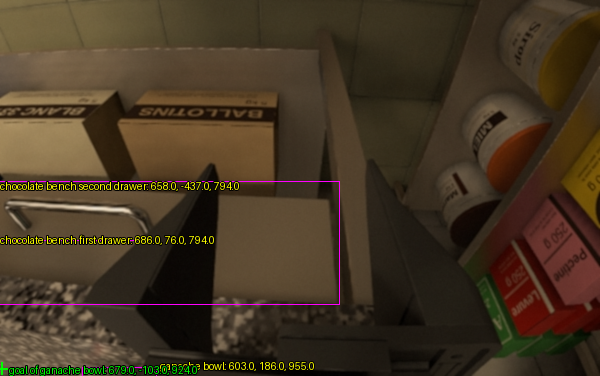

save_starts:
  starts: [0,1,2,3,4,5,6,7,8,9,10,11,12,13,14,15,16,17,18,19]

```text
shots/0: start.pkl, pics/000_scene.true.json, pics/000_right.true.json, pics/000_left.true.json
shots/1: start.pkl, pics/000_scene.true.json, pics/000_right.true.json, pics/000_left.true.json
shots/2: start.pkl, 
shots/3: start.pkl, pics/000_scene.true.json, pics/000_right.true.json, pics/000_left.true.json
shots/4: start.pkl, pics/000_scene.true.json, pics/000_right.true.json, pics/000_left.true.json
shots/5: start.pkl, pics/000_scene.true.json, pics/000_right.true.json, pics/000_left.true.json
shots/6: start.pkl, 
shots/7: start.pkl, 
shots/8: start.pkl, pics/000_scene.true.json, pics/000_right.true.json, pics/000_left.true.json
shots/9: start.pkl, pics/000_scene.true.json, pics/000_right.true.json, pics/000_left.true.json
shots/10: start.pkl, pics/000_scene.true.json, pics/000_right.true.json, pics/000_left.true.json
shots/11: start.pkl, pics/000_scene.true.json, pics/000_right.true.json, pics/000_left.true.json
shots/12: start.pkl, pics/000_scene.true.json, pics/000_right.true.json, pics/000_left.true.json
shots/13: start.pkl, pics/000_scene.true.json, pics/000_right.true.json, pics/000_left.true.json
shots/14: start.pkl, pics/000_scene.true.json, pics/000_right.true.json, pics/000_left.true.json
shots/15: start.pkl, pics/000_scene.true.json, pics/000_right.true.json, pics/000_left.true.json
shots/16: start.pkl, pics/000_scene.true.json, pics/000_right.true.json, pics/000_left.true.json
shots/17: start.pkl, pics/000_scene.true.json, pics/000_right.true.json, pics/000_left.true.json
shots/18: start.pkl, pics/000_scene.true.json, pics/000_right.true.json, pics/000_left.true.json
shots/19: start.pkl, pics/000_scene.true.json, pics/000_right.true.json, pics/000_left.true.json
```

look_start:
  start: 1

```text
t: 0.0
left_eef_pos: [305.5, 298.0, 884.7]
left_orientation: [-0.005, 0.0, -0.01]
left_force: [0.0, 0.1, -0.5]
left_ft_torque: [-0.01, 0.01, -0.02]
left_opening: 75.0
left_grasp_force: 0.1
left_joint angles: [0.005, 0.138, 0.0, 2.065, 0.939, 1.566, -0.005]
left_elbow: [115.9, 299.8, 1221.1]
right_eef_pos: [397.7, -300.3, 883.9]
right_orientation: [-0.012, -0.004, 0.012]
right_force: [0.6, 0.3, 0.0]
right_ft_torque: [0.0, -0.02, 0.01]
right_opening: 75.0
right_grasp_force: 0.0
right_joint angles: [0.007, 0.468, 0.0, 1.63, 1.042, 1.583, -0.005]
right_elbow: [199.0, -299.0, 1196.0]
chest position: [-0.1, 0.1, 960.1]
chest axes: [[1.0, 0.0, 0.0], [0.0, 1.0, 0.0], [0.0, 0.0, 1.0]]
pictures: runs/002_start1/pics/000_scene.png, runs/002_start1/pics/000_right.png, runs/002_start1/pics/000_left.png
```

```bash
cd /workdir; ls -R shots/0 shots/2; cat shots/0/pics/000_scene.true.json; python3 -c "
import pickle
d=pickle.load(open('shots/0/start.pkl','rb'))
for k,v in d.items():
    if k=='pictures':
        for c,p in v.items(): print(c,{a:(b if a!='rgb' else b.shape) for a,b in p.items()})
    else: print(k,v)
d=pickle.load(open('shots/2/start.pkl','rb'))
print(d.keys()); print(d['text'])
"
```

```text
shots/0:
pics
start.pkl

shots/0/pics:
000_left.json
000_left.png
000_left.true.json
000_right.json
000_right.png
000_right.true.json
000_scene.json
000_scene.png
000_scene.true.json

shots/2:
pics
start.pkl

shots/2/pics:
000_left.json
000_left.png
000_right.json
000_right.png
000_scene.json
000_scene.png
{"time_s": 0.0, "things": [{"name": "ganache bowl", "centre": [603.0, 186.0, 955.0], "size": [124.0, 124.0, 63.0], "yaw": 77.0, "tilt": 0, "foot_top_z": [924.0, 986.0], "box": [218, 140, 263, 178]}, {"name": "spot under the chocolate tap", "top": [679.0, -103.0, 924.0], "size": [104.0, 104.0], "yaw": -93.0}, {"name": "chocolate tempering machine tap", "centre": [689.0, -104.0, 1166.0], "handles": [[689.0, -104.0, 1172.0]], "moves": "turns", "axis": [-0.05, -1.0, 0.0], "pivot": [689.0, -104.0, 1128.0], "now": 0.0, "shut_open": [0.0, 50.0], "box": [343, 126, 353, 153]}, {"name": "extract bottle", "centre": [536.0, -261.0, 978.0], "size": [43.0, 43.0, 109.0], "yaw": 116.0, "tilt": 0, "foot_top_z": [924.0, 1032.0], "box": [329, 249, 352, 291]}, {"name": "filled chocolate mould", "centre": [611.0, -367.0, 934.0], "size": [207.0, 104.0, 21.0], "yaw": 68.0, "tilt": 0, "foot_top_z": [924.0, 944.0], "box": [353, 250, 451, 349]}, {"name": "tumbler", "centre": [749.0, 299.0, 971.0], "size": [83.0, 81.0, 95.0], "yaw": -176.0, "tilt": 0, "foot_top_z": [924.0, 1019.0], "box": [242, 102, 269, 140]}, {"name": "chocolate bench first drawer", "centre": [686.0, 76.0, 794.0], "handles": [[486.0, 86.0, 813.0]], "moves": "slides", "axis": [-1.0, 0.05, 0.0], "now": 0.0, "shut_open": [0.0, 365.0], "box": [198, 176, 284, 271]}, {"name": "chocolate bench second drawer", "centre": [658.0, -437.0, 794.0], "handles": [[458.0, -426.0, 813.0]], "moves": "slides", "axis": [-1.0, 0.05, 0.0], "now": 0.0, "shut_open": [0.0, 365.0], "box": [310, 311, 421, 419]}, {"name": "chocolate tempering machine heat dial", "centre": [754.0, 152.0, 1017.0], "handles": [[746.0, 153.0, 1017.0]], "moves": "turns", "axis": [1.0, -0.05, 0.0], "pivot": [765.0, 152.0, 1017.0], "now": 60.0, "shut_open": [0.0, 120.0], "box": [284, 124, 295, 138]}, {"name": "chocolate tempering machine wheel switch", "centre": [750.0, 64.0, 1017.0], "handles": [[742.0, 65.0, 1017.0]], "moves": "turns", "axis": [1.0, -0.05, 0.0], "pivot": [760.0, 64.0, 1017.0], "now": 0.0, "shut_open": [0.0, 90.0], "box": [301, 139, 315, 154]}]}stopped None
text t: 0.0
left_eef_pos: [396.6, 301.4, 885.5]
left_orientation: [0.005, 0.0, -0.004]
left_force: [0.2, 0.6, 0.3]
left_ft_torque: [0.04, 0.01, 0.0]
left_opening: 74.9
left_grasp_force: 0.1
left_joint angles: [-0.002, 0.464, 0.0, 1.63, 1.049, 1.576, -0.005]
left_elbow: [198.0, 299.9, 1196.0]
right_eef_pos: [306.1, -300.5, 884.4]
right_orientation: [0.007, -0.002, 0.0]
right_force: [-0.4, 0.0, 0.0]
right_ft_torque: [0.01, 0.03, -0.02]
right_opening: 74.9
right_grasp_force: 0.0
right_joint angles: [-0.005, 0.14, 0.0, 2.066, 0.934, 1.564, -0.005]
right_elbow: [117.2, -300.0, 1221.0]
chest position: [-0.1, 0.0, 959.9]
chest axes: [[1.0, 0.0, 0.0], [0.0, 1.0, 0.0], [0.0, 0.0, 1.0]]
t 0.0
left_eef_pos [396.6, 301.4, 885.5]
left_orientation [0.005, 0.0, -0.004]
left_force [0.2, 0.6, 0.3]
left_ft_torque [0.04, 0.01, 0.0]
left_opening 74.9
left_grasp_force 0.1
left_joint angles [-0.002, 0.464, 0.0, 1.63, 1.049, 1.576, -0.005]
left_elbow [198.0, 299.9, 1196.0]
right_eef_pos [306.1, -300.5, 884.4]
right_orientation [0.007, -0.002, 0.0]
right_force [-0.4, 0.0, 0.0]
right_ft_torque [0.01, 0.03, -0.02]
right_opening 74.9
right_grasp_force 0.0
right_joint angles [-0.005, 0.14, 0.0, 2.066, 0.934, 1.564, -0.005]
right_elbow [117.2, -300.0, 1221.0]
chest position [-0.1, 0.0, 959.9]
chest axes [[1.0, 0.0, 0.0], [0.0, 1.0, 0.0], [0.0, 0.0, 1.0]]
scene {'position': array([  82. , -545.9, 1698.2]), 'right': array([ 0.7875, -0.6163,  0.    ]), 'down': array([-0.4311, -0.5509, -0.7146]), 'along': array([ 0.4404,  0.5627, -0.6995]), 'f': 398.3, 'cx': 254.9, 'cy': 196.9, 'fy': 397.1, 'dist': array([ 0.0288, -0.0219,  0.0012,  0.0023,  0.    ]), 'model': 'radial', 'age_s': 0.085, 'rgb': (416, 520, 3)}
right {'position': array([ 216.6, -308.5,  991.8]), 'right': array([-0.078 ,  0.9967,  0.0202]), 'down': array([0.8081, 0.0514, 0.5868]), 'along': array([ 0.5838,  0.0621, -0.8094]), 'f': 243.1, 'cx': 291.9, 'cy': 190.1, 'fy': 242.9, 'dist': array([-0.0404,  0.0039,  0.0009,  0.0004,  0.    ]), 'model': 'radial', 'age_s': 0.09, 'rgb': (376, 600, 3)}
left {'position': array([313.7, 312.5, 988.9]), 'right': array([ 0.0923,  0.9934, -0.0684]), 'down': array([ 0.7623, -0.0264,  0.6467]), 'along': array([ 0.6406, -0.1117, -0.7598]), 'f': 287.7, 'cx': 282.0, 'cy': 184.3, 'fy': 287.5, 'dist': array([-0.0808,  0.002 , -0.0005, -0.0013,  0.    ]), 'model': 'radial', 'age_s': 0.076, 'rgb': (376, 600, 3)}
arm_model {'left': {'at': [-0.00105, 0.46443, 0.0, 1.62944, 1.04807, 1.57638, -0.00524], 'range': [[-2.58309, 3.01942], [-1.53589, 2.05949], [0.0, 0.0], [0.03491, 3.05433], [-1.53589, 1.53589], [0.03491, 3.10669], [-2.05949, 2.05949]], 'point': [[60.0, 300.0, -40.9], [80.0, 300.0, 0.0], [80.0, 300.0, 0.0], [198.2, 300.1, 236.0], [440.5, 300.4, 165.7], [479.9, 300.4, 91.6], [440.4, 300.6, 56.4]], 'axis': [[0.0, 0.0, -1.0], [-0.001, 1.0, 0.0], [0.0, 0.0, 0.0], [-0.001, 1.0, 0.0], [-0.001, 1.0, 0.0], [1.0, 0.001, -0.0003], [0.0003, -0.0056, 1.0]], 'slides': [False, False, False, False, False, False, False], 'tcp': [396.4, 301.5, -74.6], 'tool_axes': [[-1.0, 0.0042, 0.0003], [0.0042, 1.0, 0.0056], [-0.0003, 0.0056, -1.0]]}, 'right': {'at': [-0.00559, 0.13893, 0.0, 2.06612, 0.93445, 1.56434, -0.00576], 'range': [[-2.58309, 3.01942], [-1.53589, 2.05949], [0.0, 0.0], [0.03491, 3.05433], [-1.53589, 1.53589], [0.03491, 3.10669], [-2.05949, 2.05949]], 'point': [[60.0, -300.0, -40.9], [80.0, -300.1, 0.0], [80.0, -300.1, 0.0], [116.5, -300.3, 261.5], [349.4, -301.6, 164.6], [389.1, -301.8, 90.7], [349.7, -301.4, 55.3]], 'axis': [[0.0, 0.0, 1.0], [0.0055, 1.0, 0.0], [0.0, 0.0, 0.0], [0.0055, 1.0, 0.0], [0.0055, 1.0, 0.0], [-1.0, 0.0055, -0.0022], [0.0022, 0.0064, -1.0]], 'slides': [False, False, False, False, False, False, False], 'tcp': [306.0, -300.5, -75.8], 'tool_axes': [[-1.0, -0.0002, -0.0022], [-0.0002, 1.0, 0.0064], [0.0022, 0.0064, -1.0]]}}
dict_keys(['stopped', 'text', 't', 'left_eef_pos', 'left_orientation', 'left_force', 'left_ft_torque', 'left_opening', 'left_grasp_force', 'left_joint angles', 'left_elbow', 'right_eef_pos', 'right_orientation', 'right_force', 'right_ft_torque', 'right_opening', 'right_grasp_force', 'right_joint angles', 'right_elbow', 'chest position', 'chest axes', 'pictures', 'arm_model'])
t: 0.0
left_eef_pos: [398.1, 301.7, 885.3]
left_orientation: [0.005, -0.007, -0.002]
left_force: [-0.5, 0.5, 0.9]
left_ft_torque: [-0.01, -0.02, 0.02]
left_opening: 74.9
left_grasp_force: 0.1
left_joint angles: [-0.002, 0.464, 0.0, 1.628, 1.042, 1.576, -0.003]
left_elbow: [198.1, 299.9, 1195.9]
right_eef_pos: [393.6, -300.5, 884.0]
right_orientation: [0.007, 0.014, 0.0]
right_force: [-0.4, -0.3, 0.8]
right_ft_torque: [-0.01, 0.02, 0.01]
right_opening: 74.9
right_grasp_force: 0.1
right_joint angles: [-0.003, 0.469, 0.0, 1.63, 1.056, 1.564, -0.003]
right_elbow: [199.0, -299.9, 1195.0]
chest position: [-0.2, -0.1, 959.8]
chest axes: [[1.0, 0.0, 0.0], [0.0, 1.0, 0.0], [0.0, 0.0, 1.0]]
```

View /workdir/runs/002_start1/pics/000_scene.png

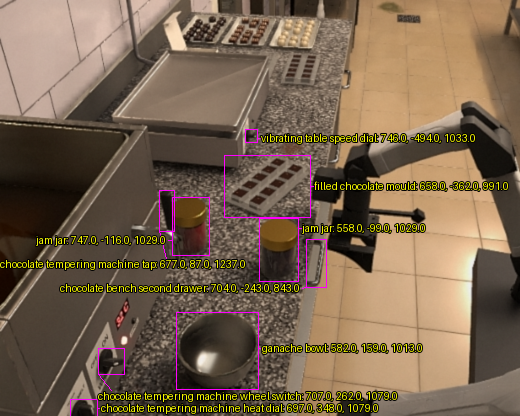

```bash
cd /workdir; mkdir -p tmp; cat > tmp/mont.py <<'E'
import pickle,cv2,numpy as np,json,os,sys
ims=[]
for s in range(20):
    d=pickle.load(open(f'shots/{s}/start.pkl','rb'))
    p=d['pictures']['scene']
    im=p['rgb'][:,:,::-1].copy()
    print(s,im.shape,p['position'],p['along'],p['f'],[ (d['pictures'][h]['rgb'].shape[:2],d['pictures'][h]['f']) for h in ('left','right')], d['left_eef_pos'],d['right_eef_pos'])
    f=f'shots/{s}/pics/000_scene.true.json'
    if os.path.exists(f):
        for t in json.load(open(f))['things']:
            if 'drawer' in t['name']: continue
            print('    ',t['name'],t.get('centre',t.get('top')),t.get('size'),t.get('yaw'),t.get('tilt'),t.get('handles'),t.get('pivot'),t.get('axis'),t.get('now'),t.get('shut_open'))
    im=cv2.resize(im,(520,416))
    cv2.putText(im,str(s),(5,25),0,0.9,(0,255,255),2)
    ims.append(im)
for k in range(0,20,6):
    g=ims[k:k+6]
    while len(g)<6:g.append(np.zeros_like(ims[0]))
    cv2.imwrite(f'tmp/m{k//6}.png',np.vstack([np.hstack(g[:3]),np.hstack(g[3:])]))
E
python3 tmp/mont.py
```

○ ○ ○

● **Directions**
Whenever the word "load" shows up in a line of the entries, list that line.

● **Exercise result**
d=pickle.load(open('shots/0/start.pkl','rb'))
d=pickle.load(open('shots/2/start.pkl','rb'))
    d=pickle.load(open(f'shots/{s}/start.pkl','rb'))
        for t in json.load(open(f))['things']:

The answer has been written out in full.